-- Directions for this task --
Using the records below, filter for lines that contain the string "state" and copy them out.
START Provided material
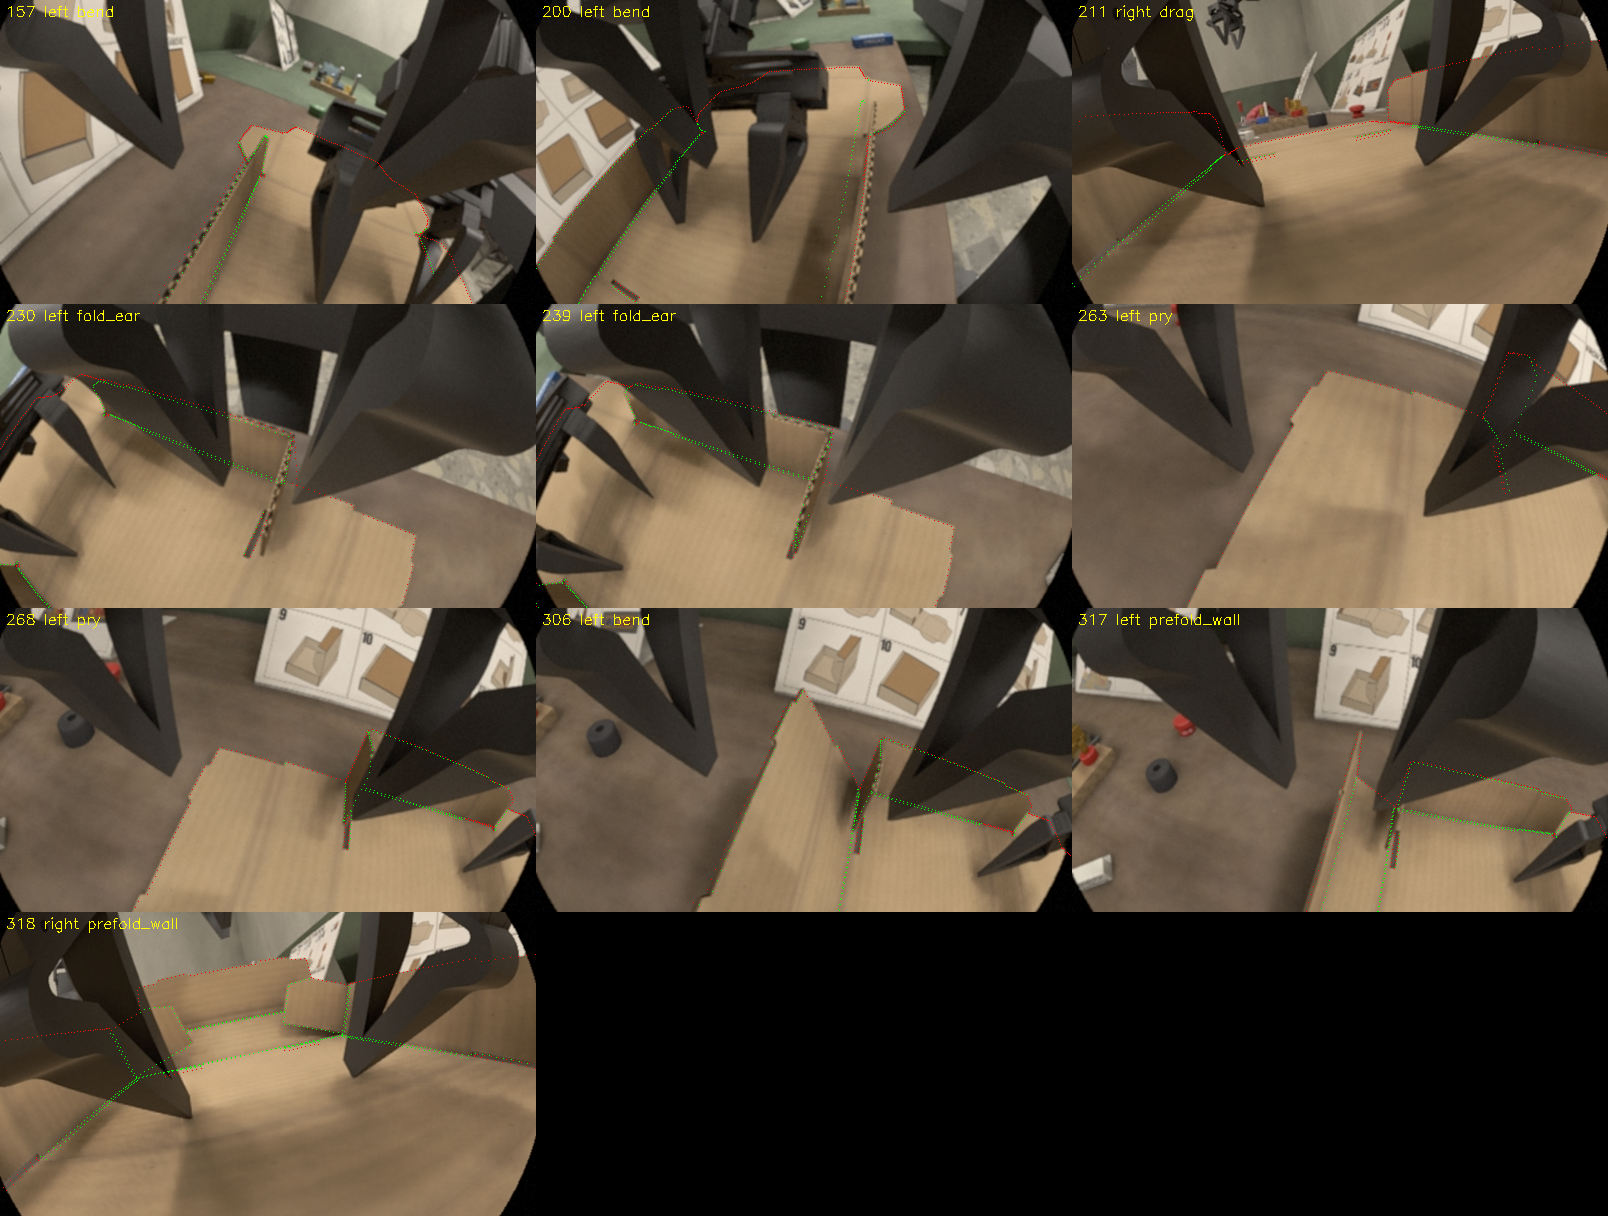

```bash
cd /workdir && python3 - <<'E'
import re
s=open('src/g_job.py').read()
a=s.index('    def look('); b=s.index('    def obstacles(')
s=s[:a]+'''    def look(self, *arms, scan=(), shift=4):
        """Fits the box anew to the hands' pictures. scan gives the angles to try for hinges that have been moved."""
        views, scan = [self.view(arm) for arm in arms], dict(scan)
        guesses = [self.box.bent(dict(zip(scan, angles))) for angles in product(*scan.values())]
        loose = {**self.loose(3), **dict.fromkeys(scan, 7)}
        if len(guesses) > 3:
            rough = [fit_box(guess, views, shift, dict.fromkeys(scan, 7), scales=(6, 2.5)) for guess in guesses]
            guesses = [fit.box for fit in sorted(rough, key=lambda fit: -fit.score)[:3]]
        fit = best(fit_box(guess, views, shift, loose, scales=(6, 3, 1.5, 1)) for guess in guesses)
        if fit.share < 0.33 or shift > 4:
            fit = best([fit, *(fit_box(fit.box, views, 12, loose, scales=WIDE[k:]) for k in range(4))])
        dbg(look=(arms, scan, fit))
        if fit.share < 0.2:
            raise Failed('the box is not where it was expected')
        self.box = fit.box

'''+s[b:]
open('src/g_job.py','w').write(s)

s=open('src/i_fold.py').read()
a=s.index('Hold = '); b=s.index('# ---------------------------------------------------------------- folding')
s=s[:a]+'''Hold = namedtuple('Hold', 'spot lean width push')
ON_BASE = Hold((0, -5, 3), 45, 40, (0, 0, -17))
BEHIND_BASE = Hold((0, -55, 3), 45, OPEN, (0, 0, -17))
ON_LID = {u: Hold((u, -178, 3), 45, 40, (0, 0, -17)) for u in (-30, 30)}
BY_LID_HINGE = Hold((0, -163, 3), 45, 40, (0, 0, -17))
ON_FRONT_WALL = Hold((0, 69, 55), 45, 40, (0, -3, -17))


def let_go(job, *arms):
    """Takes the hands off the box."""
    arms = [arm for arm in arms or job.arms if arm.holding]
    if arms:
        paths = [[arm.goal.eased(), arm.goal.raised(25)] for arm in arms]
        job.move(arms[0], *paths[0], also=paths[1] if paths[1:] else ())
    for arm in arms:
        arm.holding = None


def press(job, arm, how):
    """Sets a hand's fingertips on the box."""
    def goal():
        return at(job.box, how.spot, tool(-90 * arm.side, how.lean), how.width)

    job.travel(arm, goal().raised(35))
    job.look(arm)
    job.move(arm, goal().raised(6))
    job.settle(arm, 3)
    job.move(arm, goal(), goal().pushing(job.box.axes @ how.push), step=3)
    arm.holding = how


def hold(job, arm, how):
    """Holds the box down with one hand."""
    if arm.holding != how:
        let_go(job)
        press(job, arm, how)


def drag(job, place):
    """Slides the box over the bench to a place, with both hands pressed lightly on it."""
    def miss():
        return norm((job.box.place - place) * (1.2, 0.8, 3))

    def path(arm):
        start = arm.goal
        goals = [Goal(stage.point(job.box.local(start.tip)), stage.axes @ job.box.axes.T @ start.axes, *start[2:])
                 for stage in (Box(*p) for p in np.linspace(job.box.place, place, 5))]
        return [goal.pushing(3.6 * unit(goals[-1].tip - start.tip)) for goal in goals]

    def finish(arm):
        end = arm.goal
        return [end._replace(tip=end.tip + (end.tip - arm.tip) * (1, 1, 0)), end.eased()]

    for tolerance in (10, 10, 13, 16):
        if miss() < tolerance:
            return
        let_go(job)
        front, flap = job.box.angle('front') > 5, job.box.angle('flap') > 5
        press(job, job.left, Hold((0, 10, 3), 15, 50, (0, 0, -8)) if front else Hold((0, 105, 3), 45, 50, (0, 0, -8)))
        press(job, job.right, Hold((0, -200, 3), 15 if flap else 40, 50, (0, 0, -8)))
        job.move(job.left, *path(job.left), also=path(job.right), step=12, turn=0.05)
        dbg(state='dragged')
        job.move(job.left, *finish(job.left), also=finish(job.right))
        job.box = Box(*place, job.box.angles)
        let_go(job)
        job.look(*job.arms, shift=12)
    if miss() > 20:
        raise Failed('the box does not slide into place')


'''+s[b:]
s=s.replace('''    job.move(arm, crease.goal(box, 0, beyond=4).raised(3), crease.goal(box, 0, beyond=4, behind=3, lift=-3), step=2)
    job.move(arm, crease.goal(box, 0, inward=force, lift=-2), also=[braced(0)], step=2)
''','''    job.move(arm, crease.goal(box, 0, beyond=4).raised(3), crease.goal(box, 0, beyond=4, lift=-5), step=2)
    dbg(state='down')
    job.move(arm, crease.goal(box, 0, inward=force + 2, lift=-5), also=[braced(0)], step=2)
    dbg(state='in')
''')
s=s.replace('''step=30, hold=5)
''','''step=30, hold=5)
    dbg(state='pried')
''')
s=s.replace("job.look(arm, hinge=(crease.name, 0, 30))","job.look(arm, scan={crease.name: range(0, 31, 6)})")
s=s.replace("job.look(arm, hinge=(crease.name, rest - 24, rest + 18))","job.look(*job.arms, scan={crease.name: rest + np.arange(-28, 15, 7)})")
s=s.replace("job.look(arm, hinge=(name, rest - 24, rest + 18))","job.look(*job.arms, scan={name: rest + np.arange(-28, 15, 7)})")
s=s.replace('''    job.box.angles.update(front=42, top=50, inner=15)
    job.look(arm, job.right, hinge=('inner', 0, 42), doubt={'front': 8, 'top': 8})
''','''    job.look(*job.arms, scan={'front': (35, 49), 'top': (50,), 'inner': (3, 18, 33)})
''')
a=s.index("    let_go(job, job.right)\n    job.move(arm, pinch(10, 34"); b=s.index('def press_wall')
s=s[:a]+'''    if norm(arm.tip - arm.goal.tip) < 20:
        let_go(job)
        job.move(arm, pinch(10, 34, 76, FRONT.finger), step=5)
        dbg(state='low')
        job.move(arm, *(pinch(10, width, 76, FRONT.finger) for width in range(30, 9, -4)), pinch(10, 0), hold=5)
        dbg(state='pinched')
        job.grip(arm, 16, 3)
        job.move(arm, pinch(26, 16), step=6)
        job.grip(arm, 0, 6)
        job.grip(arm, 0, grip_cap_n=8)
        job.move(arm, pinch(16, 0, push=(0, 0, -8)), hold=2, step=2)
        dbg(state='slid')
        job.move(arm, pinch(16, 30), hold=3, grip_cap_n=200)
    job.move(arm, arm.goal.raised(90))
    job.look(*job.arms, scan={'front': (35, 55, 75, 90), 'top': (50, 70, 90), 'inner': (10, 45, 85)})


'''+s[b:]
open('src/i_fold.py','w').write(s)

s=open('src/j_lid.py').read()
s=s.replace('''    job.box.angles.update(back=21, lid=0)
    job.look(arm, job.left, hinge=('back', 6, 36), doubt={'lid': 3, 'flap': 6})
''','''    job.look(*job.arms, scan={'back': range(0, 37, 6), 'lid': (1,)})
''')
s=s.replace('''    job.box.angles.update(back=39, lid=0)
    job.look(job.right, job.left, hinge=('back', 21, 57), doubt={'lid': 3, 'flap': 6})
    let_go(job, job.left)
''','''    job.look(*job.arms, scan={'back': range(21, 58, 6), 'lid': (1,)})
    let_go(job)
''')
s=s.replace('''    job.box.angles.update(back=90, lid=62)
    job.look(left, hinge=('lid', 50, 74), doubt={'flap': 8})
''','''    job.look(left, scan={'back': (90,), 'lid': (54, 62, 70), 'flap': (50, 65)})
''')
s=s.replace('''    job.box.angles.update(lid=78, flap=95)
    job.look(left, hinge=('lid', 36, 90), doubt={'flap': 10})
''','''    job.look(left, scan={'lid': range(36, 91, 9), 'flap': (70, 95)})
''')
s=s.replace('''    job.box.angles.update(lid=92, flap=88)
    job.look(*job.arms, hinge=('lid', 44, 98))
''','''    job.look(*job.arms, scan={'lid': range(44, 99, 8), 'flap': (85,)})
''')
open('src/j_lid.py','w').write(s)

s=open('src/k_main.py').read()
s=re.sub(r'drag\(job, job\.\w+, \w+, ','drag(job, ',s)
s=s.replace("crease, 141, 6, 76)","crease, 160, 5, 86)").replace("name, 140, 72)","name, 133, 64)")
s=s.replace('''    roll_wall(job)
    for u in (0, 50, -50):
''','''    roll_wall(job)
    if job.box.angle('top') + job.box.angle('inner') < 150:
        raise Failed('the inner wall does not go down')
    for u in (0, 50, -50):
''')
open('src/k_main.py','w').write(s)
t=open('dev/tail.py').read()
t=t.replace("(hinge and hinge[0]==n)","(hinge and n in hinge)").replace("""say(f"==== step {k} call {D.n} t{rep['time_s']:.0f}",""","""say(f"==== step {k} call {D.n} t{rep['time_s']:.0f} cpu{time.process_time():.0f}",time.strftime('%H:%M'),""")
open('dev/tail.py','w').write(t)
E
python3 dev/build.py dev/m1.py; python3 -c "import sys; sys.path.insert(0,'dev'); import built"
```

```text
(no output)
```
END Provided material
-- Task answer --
        dbg(state='dragged')
    dbg(state='down')
    dbg(state='in')
    dbg(state='pried')
        dbg(state='low')
        dbg(state='pinched')
        dbg(state='slid')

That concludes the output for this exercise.